回想

 ルーナ・ジェーナは、夢の中。


 ゆらゆら 揺れて 夢の中。


 ふわふわ かおる 夢の中。


 ――――

 ――……

 ……



『女神さま……』


 少女は、呼び掛ける。


 こたえる女神の 悲しげな声。


『わたくしは…… ……りましょう』




『では、その時がくるまでわたしの記憶も封印してください』


 少女は、哀願する。


『わたしは、ついうっかり、喋ってしまいそうです。……ですから、お願いします』


 女神さま、ひとり 眠らせはしない。


 少女の記憶も 女神とともに 眠らせて。



『ありがとう。
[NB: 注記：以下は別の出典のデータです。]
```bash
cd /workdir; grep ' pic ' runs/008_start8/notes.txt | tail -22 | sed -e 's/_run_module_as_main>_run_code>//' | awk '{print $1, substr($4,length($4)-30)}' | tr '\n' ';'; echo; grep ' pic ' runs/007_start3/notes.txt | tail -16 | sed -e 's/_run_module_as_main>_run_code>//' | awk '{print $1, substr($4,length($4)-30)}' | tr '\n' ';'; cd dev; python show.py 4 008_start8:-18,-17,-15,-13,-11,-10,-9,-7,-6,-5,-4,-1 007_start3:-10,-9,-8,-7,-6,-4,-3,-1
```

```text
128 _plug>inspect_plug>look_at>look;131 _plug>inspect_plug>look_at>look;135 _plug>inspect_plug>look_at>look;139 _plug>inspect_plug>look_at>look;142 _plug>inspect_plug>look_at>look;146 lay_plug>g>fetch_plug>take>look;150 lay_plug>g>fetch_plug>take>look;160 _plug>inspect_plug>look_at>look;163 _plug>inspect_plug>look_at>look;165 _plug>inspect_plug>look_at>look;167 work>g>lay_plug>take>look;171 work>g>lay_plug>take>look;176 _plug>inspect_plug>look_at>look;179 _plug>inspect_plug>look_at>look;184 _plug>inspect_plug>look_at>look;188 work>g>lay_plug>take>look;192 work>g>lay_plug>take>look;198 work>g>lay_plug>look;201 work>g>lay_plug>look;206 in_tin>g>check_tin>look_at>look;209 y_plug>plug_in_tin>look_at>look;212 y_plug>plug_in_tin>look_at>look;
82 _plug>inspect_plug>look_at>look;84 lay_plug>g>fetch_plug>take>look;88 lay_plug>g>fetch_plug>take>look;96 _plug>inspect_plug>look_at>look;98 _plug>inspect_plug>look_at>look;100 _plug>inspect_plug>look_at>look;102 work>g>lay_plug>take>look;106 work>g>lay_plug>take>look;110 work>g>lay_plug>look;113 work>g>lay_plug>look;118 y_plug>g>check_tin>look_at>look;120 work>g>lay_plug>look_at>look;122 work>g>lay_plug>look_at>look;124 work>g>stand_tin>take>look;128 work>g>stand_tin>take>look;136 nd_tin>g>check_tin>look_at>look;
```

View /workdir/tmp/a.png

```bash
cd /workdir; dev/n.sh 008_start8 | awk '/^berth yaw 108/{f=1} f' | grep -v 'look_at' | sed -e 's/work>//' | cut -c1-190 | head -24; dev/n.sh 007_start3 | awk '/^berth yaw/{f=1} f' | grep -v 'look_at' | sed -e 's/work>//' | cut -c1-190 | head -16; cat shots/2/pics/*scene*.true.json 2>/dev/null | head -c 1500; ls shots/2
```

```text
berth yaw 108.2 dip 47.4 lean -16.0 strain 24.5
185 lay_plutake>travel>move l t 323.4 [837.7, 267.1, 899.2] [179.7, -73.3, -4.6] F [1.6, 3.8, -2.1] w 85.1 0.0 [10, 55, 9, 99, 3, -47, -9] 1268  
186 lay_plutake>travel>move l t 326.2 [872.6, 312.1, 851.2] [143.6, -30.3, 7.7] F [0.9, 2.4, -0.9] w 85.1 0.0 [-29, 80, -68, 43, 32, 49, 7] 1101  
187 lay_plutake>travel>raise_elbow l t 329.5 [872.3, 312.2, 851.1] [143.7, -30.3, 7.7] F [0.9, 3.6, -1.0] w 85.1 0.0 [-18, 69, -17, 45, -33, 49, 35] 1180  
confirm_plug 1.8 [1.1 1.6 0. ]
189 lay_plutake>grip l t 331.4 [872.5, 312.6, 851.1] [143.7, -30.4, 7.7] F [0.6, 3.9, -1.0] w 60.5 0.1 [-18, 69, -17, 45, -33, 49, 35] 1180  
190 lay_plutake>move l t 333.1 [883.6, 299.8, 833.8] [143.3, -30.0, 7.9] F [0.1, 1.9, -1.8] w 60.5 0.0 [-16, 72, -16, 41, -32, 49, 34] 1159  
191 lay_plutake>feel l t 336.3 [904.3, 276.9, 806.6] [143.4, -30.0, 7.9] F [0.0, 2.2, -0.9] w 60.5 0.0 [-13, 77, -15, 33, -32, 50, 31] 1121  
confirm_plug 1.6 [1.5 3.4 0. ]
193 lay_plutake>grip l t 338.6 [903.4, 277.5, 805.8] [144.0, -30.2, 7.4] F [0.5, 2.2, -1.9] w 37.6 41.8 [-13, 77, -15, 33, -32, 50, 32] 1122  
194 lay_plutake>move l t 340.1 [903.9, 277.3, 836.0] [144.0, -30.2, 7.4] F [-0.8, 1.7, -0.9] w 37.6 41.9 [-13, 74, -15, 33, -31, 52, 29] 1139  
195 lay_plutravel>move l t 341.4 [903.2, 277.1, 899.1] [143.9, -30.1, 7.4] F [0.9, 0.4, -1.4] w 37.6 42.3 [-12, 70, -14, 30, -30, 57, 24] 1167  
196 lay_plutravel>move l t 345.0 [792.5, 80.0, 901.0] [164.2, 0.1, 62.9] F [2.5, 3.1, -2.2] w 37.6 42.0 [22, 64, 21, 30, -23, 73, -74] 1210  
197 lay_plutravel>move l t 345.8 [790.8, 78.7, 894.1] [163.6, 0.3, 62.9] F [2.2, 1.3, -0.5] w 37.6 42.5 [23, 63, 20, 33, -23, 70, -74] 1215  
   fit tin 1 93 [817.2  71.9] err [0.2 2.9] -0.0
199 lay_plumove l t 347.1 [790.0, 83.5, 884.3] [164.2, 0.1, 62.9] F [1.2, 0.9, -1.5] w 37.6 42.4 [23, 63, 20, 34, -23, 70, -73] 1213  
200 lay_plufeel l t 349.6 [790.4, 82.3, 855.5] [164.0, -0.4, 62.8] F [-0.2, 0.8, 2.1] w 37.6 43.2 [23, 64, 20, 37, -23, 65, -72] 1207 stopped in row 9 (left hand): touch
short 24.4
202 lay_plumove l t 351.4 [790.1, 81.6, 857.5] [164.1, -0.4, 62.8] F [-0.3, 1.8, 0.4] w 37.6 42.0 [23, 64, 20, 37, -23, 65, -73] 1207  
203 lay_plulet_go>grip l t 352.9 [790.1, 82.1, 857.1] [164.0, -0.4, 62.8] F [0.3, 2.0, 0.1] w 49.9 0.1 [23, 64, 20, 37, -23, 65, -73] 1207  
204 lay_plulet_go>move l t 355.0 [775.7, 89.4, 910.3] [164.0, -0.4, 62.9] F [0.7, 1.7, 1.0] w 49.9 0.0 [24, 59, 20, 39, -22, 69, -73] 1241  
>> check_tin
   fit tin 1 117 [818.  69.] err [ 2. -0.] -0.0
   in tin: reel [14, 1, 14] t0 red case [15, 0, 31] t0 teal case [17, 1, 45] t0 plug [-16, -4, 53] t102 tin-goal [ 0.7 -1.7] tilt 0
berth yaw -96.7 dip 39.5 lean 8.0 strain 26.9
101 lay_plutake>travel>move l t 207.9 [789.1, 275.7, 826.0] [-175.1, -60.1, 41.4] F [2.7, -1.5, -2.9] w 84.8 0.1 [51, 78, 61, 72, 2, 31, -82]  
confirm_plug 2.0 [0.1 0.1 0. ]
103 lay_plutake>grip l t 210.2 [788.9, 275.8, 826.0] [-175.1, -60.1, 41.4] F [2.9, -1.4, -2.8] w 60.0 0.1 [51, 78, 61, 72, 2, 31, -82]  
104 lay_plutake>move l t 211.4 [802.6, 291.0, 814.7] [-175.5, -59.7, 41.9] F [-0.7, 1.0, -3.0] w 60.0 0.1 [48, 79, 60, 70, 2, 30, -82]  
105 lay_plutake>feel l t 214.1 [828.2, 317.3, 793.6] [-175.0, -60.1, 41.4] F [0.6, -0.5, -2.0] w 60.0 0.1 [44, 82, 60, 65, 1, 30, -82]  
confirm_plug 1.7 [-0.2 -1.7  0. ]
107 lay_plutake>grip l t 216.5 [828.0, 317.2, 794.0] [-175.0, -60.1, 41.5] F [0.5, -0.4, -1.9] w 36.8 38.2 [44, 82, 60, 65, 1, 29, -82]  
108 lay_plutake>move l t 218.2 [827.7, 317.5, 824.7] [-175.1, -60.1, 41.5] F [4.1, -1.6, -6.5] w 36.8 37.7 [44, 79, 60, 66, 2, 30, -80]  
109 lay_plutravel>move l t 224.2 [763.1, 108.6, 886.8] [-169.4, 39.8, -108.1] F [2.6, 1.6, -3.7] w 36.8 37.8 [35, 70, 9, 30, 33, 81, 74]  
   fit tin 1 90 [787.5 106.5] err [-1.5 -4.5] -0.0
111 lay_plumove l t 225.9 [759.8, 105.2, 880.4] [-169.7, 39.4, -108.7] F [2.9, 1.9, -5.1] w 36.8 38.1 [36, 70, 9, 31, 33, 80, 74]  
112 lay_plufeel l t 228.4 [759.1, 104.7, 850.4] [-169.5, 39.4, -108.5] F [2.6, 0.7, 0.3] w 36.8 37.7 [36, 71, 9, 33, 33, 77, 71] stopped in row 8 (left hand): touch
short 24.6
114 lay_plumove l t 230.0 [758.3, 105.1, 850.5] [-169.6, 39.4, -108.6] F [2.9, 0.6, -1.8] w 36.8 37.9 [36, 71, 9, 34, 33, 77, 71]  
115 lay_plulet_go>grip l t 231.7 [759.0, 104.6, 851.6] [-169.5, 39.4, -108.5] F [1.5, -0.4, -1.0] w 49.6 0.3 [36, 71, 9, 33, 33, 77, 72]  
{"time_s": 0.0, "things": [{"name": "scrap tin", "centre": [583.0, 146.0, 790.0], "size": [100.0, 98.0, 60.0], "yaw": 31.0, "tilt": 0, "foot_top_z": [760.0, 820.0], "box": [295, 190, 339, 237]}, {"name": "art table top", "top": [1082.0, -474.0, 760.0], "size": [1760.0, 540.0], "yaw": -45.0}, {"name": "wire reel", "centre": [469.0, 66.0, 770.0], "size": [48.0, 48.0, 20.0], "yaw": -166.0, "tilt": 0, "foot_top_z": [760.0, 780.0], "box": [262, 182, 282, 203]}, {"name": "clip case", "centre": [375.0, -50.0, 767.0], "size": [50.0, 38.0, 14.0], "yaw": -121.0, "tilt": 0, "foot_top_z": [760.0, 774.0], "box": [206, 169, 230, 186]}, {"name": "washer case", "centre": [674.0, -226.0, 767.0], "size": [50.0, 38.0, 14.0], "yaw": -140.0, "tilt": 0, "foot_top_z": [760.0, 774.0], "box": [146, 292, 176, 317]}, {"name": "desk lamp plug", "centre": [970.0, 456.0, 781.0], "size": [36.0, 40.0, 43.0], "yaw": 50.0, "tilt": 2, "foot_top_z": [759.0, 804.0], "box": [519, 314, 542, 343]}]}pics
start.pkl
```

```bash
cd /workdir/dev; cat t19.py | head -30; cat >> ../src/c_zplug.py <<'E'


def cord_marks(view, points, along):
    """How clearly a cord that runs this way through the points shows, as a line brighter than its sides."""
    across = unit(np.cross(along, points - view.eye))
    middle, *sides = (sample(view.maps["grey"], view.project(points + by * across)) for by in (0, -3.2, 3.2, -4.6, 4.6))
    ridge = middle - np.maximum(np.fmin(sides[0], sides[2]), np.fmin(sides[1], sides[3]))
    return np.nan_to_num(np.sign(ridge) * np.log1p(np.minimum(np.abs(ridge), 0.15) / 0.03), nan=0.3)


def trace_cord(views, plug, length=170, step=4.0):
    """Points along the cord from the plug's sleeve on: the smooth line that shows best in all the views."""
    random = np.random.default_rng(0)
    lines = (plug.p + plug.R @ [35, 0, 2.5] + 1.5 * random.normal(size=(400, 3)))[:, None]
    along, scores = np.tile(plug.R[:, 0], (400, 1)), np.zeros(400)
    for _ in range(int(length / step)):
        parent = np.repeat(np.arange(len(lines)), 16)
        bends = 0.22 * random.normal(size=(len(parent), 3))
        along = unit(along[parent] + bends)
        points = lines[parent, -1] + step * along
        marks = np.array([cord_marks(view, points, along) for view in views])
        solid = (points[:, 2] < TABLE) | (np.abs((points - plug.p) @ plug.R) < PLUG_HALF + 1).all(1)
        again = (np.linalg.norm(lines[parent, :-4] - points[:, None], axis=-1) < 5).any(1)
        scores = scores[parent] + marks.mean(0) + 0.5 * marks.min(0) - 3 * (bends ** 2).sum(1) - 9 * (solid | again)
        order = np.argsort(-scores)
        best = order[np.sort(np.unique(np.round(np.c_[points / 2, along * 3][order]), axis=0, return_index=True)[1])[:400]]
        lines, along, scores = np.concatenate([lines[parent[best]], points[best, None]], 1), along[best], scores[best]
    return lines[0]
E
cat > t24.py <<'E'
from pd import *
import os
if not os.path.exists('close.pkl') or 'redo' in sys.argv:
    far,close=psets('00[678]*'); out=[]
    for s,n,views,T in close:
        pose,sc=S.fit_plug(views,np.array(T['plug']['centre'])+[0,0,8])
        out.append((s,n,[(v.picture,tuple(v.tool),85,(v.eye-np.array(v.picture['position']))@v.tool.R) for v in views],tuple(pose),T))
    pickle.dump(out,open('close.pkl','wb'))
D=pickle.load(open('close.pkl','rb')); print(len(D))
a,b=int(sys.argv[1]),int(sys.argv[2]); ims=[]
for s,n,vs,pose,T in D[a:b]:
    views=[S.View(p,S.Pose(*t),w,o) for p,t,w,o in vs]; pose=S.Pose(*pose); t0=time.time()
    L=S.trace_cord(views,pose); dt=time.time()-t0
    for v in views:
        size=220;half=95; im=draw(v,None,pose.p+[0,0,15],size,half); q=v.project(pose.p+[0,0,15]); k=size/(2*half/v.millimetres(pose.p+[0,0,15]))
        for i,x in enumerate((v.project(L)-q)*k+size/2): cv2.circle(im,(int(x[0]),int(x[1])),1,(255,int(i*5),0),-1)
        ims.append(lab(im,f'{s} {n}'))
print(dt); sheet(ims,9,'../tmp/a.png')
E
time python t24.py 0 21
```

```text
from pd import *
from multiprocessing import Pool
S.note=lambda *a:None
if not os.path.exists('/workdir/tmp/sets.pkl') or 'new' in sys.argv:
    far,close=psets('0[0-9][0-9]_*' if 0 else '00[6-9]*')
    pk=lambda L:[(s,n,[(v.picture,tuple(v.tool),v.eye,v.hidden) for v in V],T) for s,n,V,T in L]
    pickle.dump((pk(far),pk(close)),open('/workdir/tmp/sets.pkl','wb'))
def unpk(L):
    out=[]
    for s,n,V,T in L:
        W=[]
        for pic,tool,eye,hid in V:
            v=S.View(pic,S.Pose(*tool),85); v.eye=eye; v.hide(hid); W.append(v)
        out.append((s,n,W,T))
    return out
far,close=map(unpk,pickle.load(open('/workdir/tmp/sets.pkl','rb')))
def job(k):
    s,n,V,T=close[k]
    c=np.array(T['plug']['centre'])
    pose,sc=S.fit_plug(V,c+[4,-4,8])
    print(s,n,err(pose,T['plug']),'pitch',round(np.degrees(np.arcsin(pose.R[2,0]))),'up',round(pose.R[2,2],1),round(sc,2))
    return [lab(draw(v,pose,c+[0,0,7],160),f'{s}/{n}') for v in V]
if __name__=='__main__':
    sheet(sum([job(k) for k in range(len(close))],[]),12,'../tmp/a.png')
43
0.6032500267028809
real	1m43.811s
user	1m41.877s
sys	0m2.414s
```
やさしい、ムーンフォレストの番人よ』


 女神は、少女の願いを聞き入れ……


 記憶を 手放した 少女の時間が止まる。



 時計は進む。

 時間は流れ、


 ヒトは成長し、


 森は悲鳴をあげ、


 が、

 が、

 かつての 思いを 失いかけても。


 少女は、少女の姿のままで。


 ――……

 ……



 

 ルーナ・ジェーナは、夢の中。


 年を とらずに 森の中。


 役目があると 神殿へ

 番人として そこを離れず


 今日も 誰かを 待っている。


 花を摘みつつ

 何かを待ってる。



 蝶が ひらひら 舞っている……




 ゆらゆら 揺れて


 ふわふわ かおる




 


 森の夜は、静かに 続く。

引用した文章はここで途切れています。